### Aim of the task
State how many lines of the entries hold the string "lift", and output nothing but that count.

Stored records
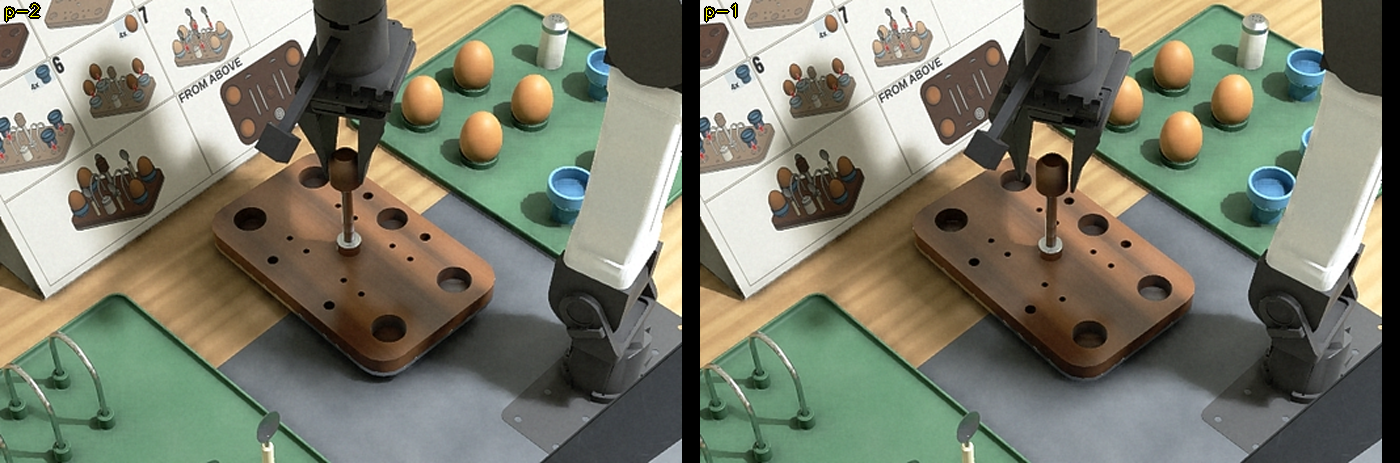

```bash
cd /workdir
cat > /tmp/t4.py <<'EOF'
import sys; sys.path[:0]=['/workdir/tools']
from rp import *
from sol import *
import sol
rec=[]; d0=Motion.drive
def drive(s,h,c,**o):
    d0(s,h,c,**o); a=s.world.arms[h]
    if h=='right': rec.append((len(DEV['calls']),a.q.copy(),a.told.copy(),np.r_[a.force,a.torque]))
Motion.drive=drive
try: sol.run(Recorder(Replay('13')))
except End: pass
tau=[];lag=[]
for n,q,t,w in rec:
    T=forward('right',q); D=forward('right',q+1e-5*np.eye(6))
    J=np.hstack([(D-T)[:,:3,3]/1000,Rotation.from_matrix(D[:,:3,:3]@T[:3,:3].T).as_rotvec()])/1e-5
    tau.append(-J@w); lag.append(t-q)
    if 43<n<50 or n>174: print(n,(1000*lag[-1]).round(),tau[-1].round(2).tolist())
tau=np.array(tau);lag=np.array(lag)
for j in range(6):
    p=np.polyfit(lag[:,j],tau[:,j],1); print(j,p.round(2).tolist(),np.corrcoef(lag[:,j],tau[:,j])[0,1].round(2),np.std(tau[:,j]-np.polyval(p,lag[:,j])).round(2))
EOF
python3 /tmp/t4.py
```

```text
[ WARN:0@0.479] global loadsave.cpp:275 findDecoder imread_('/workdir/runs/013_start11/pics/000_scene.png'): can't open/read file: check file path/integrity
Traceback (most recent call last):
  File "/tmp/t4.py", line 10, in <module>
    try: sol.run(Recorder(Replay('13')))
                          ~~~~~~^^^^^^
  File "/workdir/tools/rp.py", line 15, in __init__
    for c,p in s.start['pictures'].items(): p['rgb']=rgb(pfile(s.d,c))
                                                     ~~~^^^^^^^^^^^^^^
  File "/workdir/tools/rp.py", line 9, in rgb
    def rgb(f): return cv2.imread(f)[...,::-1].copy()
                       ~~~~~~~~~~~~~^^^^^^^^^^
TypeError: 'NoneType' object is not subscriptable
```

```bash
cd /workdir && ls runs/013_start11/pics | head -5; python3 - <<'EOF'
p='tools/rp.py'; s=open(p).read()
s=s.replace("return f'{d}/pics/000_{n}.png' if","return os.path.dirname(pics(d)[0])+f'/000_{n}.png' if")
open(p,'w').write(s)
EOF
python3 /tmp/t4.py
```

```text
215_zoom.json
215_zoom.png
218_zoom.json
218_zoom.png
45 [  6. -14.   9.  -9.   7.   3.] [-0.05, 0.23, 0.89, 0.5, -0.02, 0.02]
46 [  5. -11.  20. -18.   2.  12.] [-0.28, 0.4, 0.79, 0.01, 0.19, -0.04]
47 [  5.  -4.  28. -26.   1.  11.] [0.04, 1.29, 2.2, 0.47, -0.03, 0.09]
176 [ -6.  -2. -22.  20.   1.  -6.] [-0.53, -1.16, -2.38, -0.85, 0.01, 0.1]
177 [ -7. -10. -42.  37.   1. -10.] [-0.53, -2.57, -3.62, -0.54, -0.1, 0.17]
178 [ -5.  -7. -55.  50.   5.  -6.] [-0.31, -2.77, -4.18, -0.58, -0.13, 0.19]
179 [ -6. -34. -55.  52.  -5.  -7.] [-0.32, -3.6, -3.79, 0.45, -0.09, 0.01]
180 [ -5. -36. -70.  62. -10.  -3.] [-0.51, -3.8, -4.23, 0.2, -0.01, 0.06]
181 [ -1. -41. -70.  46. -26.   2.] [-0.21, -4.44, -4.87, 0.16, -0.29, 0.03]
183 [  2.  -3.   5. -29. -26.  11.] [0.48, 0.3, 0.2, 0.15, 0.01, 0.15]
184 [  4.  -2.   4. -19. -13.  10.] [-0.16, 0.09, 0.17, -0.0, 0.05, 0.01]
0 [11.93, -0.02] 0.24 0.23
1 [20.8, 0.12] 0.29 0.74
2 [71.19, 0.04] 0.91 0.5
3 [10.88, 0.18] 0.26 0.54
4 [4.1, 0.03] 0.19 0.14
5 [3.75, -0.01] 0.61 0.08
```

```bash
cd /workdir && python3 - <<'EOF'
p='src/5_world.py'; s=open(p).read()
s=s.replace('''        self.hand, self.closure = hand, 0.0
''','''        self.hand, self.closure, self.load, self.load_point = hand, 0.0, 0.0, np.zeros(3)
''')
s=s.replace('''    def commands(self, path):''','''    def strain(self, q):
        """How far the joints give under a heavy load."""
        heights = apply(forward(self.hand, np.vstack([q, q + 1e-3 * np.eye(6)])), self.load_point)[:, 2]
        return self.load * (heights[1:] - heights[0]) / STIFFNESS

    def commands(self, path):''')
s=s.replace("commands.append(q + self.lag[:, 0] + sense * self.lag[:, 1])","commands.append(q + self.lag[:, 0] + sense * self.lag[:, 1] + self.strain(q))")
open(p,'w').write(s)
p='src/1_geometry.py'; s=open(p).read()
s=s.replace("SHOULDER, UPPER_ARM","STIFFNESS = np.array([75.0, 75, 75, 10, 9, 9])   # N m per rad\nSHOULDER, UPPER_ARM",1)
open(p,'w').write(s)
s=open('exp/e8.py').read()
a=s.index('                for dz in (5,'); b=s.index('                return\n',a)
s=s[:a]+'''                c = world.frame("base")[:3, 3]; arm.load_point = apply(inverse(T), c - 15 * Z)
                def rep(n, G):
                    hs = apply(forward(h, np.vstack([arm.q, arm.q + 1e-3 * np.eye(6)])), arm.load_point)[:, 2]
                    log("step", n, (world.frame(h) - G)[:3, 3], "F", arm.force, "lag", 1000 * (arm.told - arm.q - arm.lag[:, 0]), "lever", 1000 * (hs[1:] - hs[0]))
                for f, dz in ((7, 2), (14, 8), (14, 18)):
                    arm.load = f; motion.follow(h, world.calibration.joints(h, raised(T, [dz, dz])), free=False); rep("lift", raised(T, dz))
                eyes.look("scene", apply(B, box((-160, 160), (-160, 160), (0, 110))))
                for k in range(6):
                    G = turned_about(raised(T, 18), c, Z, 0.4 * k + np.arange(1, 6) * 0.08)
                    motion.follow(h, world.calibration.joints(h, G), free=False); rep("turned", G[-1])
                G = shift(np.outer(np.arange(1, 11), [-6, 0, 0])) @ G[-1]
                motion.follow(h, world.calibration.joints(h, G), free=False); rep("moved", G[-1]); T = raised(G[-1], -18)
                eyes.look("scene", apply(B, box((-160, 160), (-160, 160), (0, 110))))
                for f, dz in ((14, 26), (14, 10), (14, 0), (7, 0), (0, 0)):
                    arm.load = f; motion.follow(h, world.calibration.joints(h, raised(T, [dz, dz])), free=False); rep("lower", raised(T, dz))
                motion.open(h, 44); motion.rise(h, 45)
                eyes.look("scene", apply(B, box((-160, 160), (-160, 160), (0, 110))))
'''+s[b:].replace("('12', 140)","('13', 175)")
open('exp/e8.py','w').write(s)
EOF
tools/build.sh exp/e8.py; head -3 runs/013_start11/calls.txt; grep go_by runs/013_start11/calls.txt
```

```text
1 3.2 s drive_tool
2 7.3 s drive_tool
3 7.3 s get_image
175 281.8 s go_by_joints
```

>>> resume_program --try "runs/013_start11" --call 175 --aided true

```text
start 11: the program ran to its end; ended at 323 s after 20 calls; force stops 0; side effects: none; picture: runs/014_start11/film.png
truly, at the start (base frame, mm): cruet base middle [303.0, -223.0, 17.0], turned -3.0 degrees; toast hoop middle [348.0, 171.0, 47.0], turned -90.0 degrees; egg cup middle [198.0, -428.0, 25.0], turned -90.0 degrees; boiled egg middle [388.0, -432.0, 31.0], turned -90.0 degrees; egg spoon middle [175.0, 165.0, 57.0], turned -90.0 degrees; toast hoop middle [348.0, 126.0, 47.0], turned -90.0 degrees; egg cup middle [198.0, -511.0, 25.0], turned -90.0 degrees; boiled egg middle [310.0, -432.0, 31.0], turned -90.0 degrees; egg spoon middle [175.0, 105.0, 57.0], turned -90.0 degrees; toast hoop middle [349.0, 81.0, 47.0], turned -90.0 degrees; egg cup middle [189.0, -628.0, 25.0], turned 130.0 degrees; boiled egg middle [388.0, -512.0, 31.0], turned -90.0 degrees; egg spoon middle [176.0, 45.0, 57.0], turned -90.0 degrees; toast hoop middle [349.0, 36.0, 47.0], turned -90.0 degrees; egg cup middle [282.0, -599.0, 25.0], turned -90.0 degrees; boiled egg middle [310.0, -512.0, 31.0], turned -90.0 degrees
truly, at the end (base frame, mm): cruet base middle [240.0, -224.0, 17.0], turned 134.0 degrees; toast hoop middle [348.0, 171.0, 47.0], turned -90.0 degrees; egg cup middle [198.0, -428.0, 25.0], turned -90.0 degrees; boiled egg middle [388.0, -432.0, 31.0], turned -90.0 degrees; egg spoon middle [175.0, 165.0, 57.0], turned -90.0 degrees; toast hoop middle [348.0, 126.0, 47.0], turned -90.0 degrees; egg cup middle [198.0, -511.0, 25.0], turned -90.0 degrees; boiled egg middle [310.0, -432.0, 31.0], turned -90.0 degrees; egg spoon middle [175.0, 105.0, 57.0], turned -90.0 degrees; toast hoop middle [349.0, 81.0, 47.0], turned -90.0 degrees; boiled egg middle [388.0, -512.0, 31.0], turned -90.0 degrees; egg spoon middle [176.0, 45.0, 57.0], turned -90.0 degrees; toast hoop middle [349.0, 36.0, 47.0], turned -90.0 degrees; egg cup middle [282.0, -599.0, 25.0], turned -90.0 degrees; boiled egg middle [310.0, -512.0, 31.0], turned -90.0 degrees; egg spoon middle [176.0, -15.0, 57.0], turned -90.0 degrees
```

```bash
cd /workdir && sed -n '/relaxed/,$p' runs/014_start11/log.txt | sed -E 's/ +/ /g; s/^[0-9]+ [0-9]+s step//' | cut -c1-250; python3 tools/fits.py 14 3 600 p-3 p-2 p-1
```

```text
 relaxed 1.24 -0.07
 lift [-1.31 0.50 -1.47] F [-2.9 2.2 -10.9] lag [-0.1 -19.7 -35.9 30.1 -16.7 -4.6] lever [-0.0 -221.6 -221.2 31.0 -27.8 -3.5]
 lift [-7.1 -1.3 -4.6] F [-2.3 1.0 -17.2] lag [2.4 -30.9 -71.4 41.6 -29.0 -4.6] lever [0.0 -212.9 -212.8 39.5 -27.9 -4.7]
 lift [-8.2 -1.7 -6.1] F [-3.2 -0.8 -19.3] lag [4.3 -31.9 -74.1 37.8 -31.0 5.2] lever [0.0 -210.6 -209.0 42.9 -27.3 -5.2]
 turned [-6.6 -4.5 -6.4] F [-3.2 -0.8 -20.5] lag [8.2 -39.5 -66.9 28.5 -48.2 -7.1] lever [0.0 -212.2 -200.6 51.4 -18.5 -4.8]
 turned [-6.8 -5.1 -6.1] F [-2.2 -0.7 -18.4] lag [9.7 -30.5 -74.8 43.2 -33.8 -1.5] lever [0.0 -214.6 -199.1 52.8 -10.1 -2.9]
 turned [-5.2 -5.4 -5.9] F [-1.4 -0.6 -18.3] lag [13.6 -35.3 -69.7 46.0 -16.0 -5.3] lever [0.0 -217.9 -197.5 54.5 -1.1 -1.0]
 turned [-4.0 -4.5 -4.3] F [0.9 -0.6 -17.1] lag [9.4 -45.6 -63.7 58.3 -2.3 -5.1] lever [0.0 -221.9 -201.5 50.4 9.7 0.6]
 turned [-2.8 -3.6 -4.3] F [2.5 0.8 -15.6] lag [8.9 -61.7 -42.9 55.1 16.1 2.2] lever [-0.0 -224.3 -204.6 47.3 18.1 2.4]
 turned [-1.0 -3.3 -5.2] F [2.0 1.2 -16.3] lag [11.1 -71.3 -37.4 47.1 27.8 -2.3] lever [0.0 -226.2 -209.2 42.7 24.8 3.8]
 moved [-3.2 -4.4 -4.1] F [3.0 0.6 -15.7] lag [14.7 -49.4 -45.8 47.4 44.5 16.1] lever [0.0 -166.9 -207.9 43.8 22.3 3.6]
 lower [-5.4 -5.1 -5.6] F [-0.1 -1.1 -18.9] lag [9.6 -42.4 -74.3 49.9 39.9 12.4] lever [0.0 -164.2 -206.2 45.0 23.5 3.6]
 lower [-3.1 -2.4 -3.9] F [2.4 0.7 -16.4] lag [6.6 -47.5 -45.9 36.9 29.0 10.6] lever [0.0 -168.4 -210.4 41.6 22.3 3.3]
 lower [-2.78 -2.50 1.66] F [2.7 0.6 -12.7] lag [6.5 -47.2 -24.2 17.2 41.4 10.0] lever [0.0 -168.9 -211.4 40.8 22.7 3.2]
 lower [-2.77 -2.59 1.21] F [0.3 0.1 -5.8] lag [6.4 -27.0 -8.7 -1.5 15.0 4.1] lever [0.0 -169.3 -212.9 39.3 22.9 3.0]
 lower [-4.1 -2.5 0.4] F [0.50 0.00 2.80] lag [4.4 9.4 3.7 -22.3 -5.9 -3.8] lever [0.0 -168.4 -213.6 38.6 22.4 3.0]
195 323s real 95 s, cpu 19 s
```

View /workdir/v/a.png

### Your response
4